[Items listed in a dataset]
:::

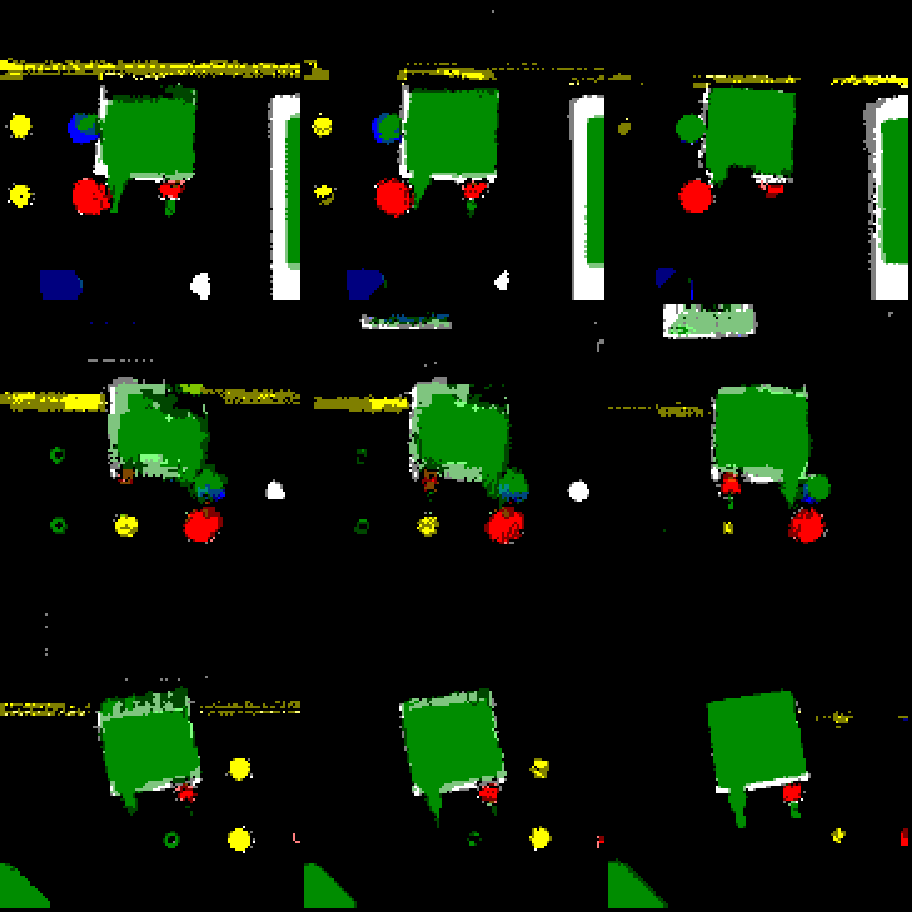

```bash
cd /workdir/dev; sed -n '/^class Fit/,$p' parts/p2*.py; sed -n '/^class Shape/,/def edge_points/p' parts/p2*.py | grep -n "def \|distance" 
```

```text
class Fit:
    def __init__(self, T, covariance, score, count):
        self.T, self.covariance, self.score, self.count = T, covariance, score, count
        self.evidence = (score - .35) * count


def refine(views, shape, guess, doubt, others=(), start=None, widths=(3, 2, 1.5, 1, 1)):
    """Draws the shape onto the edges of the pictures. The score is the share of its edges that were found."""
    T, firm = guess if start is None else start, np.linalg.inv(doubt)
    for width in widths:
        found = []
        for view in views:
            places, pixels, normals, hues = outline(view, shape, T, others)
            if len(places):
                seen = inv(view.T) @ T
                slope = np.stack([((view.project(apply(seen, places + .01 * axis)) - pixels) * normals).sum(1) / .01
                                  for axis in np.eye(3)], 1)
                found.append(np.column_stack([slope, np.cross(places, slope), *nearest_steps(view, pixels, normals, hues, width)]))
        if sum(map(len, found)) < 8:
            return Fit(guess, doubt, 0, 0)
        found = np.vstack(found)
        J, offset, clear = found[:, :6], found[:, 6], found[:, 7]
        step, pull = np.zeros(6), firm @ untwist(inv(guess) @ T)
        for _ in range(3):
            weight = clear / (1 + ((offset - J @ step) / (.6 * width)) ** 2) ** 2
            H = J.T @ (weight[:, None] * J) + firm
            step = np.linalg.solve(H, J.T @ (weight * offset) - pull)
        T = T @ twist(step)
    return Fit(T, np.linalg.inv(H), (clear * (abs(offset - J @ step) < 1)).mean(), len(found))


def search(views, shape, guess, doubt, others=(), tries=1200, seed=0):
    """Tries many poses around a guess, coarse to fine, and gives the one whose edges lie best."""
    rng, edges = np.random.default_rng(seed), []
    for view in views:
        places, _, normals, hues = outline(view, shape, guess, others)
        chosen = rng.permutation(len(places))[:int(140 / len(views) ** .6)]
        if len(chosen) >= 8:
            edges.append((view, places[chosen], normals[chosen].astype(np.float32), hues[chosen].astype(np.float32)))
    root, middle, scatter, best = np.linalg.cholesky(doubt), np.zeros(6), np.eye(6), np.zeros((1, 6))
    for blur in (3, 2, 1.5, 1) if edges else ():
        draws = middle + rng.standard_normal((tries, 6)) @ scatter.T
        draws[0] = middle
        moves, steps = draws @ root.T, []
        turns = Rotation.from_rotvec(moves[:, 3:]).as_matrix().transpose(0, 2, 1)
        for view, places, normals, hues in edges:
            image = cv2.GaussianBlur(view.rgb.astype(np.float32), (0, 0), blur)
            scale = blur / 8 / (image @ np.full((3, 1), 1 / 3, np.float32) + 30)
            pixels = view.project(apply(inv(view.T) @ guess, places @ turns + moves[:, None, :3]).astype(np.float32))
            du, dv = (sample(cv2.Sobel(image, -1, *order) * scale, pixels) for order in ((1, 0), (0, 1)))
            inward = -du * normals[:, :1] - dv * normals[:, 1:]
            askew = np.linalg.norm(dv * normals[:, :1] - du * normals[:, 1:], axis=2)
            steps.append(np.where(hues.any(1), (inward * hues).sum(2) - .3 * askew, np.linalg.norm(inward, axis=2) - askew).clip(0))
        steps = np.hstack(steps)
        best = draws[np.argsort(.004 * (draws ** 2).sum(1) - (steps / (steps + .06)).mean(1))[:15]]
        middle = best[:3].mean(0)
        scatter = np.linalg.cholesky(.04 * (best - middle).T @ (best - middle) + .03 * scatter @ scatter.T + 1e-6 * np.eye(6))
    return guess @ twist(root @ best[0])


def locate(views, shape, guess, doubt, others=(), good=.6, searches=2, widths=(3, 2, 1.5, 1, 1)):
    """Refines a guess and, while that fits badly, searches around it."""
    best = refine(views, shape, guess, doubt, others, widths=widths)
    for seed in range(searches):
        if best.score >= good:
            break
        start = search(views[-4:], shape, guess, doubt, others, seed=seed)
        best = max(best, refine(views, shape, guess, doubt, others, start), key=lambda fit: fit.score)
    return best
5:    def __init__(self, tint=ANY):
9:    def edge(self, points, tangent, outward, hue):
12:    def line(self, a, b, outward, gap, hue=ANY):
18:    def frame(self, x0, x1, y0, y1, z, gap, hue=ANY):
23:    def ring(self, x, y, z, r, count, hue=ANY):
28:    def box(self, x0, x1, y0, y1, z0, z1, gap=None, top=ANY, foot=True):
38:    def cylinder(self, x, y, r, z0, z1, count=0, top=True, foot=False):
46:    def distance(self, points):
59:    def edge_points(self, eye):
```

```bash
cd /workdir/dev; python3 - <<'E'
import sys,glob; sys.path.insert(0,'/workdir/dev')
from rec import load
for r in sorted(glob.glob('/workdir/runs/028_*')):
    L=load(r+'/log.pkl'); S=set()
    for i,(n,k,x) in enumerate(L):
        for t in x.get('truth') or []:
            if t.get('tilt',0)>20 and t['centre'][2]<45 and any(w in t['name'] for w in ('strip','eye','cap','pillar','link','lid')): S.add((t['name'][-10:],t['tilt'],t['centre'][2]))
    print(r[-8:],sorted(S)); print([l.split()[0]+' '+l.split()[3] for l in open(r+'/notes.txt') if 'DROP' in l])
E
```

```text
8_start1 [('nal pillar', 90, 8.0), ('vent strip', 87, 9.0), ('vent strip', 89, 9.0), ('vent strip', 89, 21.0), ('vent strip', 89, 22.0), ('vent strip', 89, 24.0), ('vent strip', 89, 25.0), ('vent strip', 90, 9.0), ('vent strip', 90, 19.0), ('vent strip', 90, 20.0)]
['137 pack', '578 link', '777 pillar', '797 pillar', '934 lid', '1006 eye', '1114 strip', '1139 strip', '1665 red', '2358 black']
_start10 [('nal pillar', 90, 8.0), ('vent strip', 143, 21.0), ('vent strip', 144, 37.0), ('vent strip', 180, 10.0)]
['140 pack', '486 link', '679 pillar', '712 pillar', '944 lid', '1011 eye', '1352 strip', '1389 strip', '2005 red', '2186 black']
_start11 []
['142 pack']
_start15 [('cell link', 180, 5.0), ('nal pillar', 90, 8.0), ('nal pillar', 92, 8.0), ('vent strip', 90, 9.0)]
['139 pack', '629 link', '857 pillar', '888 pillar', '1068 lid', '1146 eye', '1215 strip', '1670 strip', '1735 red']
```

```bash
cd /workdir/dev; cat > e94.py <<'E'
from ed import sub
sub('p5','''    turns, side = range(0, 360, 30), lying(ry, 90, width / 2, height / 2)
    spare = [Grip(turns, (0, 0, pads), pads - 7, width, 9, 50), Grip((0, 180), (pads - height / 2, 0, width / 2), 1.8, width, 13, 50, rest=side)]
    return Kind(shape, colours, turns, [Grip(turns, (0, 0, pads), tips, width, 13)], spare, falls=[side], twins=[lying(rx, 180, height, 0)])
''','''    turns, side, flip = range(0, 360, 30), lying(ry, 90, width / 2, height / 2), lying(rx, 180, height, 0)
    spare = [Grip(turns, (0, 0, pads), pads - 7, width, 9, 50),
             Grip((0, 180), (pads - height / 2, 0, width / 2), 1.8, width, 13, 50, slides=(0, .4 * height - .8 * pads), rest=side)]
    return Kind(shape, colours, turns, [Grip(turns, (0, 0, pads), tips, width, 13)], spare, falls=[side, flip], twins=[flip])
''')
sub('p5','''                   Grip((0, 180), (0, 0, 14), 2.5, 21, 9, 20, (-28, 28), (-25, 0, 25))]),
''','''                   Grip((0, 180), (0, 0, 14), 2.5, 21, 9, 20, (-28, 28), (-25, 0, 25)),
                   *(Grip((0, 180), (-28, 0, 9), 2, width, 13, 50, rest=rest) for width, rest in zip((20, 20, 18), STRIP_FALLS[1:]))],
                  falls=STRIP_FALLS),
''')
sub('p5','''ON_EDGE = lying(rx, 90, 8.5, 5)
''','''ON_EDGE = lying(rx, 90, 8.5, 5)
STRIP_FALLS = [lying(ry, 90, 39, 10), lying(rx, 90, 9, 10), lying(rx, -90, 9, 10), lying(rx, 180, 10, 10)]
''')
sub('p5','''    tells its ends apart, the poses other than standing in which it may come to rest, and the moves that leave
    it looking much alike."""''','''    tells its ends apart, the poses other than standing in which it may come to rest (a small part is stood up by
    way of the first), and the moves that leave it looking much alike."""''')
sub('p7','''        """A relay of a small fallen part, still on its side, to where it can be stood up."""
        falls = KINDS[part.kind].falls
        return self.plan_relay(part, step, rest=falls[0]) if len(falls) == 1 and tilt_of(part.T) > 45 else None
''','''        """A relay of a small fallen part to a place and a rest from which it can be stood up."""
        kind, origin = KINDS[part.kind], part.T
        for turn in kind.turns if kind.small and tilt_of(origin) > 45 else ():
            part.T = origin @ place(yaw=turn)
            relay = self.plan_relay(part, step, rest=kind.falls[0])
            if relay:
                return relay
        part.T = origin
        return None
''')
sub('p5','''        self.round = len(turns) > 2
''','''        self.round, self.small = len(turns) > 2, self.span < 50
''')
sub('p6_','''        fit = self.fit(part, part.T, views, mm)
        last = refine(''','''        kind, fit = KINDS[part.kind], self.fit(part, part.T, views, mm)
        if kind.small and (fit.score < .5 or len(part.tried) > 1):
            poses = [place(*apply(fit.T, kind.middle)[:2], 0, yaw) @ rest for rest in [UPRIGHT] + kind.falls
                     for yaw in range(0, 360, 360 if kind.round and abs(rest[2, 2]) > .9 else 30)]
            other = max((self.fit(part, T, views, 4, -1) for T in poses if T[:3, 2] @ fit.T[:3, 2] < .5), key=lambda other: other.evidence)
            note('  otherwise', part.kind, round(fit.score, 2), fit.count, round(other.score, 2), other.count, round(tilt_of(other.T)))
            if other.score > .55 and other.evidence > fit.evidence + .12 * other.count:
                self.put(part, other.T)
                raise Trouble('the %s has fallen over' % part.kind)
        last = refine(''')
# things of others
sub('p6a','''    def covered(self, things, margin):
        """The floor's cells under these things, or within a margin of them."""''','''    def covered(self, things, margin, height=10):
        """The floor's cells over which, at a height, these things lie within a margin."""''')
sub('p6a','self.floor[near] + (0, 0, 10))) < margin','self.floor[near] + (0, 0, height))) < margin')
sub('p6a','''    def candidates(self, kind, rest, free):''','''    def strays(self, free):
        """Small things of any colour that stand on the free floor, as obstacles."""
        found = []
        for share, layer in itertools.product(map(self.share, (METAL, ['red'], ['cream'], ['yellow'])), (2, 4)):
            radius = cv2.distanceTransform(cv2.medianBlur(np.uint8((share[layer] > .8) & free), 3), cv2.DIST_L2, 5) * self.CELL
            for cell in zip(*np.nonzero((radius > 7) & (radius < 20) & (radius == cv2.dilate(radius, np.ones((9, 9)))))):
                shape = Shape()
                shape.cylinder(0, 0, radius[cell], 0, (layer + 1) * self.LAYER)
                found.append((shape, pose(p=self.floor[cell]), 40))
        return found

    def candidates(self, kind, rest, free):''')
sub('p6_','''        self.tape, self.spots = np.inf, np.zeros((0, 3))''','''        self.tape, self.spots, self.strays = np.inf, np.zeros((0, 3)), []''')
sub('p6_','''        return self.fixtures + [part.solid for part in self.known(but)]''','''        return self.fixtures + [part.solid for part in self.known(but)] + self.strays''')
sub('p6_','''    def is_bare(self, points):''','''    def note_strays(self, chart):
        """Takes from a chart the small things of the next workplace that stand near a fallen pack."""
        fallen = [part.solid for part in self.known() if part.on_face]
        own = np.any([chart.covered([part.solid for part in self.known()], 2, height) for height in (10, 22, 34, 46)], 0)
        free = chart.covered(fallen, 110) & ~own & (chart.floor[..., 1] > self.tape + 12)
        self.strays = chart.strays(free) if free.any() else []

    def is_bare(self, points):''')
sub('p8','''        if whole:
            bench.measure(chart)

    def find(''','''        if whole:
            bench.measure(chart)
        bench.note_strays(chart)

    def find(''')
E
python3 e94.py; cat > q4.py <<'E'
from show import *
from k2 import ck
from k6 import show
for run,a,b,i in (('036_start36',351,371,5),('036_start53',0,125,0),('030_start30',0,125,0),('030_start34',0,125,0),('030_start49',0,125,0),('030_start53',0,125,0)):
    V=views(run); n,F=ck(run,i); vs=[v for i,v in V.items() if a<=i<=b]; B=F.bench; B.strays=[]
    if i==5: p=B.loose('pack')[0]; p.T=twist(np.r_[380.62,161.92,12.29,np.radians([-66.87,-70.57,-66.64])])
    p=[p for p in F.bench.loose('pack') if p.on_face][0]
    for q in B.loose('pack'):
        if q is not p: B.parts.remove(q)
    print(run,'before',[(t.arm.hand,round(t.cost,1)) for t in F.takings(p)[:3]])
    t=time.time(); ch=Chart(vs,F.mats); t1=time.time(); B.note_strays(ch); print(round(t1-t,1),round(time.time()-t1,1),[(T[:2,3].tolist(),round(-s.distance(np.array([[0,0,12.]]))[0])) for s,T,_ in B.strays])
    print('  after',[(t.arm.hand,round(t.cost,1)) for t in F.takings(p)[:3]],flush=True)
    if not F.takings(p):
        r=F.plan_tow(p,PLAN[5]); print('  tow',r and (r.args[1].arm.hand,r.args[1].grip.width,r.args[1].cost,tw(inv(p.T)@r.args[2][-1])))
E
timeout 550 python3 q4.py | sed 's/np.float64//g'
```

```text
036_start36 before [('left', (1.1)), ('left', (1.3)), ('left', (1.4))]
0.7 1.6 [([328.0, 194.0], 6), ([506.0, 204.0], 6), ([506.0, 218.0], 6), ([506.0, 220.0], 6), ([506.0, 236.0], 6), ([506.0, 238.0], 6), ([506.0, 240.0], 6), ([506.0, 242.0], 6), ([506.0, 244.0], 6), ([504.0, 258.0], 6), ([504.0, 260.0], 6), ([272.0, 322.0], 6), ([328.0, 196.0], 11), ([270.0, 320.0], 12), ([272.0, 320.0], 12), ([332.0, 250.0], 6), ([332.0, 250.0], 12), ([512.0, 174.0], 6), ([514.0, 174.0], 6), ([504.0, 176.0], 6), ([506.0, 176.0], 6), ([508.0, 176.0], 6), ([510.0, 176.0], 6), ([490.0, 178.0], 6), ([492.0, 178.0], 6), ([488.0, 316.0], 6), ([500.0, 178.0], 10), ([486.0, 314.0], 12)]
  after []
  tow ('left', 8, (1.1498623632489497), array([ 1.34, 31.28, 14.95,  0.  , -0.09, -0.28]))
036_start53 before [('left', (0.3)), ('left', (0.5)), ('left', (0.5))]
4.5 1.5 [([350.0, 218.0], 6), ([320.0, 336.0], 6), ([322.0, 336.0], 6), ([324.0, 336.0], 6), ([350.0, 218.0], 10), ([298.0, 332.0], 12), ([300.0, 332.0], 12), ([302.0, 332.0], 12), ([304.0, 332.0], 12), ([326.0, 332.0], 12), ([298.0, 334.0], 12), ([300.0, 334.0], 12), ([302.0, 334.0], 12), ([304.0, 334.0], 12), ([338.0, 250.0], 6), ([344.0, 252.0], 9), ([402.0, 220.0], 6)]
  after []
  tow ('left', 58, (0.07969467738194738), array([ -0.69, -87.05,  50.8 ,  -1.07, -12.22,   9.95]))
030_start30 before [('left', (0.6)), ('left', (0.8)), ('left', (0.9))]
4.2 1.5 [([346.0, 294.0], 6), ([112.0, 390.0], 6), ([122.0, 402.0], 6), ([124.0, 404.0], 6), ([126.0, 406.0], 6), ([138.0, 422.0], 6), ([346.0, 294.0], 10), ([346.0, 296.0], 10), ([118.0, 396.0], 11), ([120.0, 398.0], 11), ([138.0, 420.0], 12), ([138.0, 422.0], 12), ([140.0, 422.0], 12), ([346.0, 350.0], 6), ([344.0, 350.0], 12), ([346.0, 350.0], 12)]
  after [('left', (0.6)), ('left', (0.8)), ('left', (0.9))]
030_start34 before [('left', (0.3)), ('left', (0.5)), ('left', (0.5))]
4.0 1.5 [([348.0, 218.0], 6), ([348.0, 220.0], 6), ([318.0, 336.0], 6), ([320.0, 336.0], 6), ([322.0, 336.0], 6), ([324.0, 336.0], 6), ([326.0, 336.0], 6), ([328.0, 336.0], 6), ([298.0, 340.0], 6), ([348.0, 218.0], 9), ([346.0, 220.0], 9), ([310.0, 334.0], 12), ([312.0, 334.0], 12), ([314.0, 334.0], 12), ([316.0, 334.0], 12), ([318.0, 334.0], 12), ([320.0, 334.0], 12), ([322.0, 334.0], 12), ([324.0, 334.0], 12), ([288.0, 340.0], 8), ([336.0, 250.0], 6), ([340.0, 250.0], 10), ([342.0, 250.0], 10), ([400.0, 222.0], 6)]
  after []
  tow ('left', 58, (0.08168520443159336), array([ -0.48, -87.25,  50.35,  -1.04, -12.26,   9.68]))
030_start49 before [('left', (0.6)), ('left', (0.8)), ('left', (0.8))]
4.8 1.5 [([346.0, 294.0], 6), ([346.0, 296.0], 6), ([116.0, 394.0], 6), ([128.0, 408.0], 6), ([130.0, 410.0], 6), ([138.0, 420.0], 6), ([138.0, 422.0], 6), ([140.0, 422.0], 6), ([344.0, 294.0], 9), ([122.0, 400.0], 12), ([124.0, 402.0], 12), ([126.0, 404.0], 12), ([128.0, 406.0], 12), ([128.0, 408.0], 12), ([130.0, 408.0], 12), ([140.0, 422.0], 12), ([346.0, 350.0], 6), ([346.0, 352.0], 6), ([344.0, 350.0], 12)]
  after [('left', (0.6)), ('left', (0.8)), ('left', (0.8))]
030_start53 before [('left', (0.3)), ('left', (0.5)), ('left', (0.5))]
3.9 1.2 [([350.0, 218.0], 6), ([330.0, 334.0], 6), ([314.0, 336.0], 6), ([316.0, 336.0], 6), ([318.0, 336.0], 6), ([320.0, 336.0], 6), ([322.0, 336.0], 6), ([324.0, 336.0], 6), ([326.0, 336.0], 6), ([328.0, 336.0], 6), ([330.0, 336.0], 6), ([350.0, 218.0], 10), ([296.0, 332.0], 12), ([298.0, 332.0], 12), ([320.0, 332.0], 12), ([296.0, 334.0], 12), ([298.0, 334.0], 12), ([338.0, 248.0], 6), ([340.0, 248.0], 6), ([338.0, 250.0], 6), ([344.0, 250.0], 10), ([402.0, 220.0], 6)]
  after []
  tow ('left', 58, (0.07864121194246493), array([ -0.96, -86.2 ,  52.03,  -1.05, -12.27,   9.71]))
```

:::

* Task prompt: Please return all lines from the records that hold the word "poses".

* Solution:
    """Tries many poses around a guess, coarse to fine, and gives the one whose edges lie best."""
sub('p5','''    tells its ends apart, the poses other than standing in which it may come to rest, and the moves that leave
    it looking much alike."""''','''    tells its ends apart, the poses other than standing in which it may come to rest (a small part is stood up by
            poses = [place(*apply(fit.T, kind.middle)[:2], 0, yaw) @ rest for rest in [UPRIGHT] + kind.falls
            other = max((self.fit(part, T, views, 4, -1) for T in poses if T[:3, 2] @ fit.T[:3, 2] < .5), key=lambda other: other.evidence)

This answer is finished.